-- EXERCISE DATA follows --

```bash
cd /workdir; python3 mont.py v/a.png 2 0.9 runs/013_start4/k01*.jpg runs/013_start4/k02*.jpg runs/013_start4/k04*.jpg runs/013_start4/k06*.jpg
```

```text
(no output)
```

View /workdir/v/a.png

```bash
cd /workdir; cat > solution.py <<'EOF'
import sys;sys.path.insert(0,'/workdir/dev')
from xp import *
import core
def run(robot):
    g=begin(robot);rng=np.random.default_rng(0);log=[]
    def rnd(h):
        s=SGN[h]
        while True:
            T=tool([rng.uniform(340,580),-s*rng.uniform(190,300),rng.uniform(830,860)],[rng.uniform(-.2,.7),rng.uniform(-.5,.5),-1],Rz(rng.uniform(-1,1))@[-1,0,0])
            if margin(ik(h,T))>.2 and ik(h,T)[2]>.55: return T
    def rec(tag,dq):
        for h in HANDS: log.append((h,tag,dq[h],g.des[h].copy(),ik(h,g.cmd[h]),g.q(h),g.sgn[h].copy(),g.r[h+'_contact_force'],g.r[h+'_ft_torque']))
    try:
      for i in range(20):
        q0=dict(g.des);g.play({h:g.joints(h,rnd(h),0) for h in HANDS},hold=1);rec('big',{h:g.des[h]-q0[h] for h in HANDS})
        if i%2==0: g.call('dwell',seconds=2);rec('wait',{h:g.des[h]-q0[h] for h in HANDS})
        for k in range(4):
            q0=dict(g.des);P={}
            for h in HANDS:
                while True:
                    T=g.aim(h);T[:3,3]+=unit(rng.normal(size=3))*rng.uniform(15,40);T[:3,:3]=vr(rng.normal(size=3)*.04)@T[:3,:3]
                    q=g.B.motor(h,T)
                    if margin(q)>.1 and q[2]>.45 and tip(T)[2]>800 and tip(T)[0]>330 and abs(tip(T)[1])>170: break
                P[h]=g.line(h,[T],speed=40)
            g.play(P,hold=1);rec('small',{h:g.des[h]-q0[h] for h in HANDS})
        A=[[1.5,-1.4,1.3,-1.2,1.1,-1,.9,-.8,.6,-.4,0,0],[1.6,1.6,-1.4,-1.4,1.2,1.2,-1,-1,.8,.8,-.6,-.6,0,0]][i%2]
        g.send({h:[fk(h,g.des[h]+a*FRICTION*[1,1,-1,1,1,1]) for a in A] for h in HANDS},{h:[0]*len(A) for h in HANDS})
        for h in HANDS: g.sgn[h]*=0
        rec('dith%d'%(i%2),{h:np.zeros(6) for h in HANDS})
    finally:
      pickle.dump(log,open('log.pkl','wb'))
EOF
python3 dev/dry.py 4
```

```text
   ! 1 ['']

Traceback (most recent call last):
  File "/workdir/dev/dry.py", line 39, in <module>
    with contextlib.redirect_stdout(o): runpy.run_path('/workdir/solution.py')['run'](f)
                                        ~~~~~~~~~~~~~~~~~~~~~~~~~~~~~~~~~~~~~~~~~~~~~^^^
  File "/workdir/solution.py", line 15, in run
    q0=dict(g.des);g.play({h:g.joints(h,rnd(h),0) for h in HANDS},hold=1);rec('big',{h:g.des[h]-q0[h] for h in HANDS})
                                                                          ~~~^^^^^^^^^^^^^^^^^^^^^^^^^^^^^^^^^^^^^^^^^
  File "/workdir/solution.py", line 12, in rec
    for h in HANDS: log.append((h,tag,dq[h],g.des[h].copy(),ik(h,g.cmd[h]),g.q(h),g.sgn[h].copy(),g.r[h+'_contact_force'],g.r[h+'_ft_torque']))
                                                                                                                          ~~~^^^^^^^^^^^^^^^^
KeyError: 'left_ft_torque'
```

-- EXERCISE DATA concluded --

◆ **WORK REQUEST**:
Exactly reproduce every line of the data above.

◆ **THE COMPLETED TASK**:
```bash
cd /workdir; python3 mont.py v/a.png 2 0.9 runs/013_start4/k01*.jpg runs/013_start4/k02*.jpg runs/013_start4/k04*.jpg runs/013_start4/k06*.jpg
```

```text
(no output)
```

View /workdir/v/a.png

```bash
cd /workdir; cat > solution.py <<'EOF'
import sys;sys.path.insert(0,'/workdir/dev')
from xp import *
import core
def run(robot):
    g=begin(robot);rng=np.random.default_rng(0);log=[]
    def rnd(h):
        s=SGN[h]
        while True:
            T=tool([rng.uniform(340,580),-s*rng.uniform(190,300),rng.uniform(830,860)],[rng.uniform(-.2,.7),rng.uniform(-.5,.5),-1],Rz(rng.uniform(-1,1))@[-1,0,0])
            if margin(ik(h,T))>.2 and ik(h,T)[2]>.55: return T
    def rec(tag,dq):
        for h in HANDS: log.append((h,tag,dq[h],g.des[h].copy(),ik(h,g.cmd[h]),g.q(h),g.sgn[h].copy(),g.r[h+'_contact_force'],g.r[h+'_ft_torque']))
    try:
      for i in range(20):
        q0=dict(g.des);g.play({h:g.joints(h,rnd(h),0) for h in HANDS},hold=1);rec('big',{h:g.des[h]-q0[h] for h in HANDS})
        if i%2==0: g.call('dwell',seconds=2);rec('wait',{h:g.des[h]-q0[h] for h in HANDS})
        for k in range(4):
            q0=dict(g.des);P={}
            for h in HANDS:
                while True:
                    T=g.aim(h);T[:3,3]+=unit(rng.normal(size=3))*rng.uniform(15,40);T[:3,:3]=vr(rng.normal(size=3)*.04)@T[:3,:3]
                    q=g.B.motor(h,T)
                    if margin(q)>.1 and q[2]>.45 and tip(T)[2]>800 and tip(T)[0]>330 and abs(tip(T)[1])>170: break
                P[h]=g.line(h,[T],speed=40)
            g.play(P,hold=1);rec('small',{h:g.des[h]-q0[h] for h in HANDS})
        A=[[1.5,-1.4,1.3,-1.2,1.1,-1,.9,-.8,.6,-.4,0,0],[1.6,1.6,-1.4,-1.4,1.2,1.2,-1,-1,.8,.8,-.6,-.6,0,0]][i%2]
        g.send({h:[fk(h,g.des[h]+a*FRICTION*[1,1,-1,1,1,1]) for a in A] for h in HANDS},{h:[0]*len(A) for h in HANDS})
        for h in HANDS: g.sgn[h]*=0
        rec('dith%d'%(i%2),{h:np.zeros(6) for h in HANDS})
    finally:
      pickle.dump(log,open('log.pkl','wb'))
EOF
python3 dev/dry.py 4
```

```text
   ! 1 ['']

Traceback (most recent call last):
  File "/workdir/dev/dry.py", line 39, in <module>
    with contextlib.redirect_stdout(o): runpy.run_path('/workdir/solution.py')['run'](f)
                                        ~~~~~~~~~~~~~~~~~~~~~~~~~~~~~~~~~~~~~~~~~~~~~^^^
  File "/workdir/solution.py", line 15, in run
    q0=dict(g.des);g.play({h:g.joints(h,rnd(h),0) for h in HANDS},hold=1);rec('big',{h:g.des[h]-q0[h] for h in HANDS})
                                                                          ~~~^^^^^^^^^^^^^^^^^^^^^^^^^^^^^^^^^^^^^^^^^
  File "/workdir/solution.py", line 12, in rec
    for h in HANDS: log.append((h,tag,dq[h],g.des[h].copy(),ik(h,g.cmd[h]),g.q(h),g.sgn[h].copy(),g.r[h+'_contact_force'],g.r[h+'_ft_torque']))
                                                                                                                          ~~~^^^^^^^^^^^^^^^^
KeyError: 'left_ft_torque'
```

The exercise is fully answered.